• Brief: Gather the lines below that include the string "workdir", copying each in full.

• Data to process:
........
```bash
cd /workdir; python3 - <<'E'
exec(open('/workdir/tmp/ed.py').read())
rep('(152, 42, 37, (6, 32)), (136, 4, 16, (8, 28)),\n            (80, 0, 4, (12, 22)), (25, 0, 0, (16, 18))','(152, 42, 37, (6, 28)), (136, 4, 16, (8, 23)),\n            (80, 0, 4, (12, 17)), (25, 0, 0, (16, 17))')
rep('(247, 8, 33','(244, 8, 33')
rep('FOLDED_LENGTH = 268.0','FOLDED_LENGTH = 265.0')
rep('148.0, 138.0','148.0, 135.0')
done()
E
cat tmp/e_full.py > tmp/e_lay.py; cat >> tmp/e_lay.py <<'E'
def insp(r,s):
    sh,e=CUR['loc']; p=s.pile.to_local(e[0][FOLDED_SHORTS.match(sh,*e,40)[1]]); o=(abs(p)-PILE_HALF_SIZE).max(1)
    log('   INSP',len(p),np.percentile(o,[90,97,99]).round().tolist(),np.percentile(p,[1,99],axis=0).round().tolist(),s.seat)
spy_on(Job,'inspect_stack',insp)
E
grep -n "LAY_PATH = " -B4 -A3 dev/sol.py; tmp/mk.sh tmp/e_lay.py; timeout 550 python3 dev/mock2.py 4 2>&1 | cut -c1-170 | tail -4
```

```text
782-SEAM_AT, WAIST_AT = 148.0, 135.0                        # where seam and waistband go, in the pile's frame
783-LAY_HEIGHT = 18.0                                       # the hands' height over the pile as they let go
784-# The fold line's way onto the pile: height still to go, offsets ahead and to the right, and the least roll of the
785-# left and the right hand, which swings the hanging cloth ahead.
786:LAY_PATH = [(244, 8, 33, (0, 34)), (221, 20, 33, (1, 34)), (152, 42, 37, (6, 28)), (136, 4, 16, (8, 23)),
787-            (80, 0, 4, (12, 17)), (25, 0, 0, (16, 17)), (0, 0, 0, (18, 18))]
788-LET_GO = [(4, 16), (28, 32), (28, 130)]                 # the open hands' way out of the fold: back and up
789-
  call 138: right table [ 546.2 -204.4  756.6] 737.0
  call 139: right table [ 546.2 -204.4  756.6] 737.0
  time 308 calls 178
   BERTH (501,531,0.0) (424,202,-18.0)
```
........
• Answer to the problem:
cd /workdir; python3 - <<'E'
exec(open('/workdir/tmp/ed.py').read())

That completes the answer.